When a plain lake is still enough

You don’t always need the table layer. A bare lake is fine when you’re landing raw data that will be processed downstream anyway, doing exploratory data science where occasional inconsistency is acceptable, or archiving large volumes cheaply. In fact, most lakehouses keep a raw, untabled landing zone — the immutable bottom of the medallion architecture — and promote data into managed tables only as it’s cleaned and trusted.

What you should not do is run reliable, concurrent BI and analytics directly on a bare lake and expect warehouse-grade trust.

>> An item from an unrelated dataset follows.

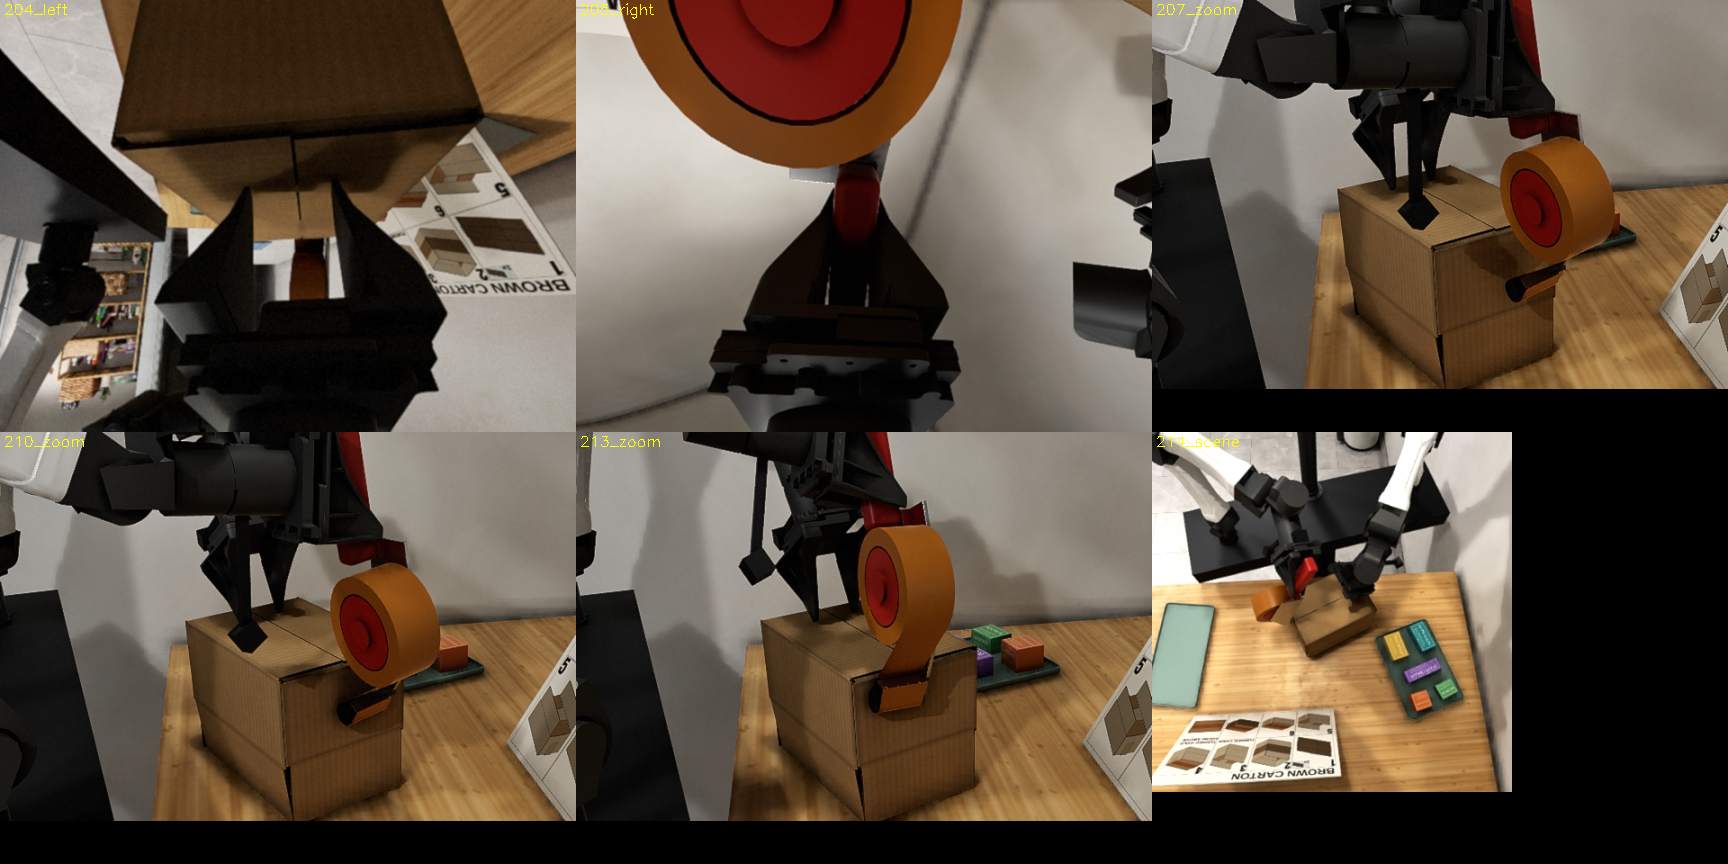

That’s precisely the workload the table format was invented for, and skipping it is how teams end up debugging numbers that quietly changed mid-query.

The bottom line

A data lake gives you cheap, flexible storage and no guarantees. A lakehouse keeps the cheap, flexible storage and adds the guarantees, through an open table format layered over the same files. For most teams doing serious analytics on large data, the lakehouse is now the default, because it removes the lake’s biggest liability — trust — at almost no extra storage cost. Keep a raw zone for landing and exploration; put a table format over anything you actually want to depend on. And remember that, like every storage choice, it decides where your data lives and how reliable it is — not what it means, which is still a semantic-layer problem sitting one level up.

Common questions

What is the difference between a data lake and a lakehouse?

A data lake is raw files in cheap object storage with no transactions, no enforced schema, and no guarantees. A lakehouse keeps those same files but adds an open table format on top — Iceberg, Delta Lake, or Hudi — that provides ACID transactions, schema enforcement, and time travel. The lakehouse is a data lake plus a table layer.

Is a lakehouse just a data lake with extra features?

Essentially, yes — and that's the point. The lakehouse doesn't replace the lake's cheap file storage; it layers metadata over it so the same data gains the reliability and structure that analytics needs, without copying everything into a separate warehouse.

What is a data swamp?

A data lake that has degraded into an unusable pile of files — no consistent schema, no quality, no clear ownership, so nobody trusts what's in it. The lack of structure and governance that makes a lake cheap and flexible is also what lets it rot.

Do I still need a data lake if I have a lakehouse?

No — the lakehouse is built on lake storage, so it is your lake, with a table layer added. You don't run both. You may still keep a raw, untabled zone for landing data before it's promoted into managed tables.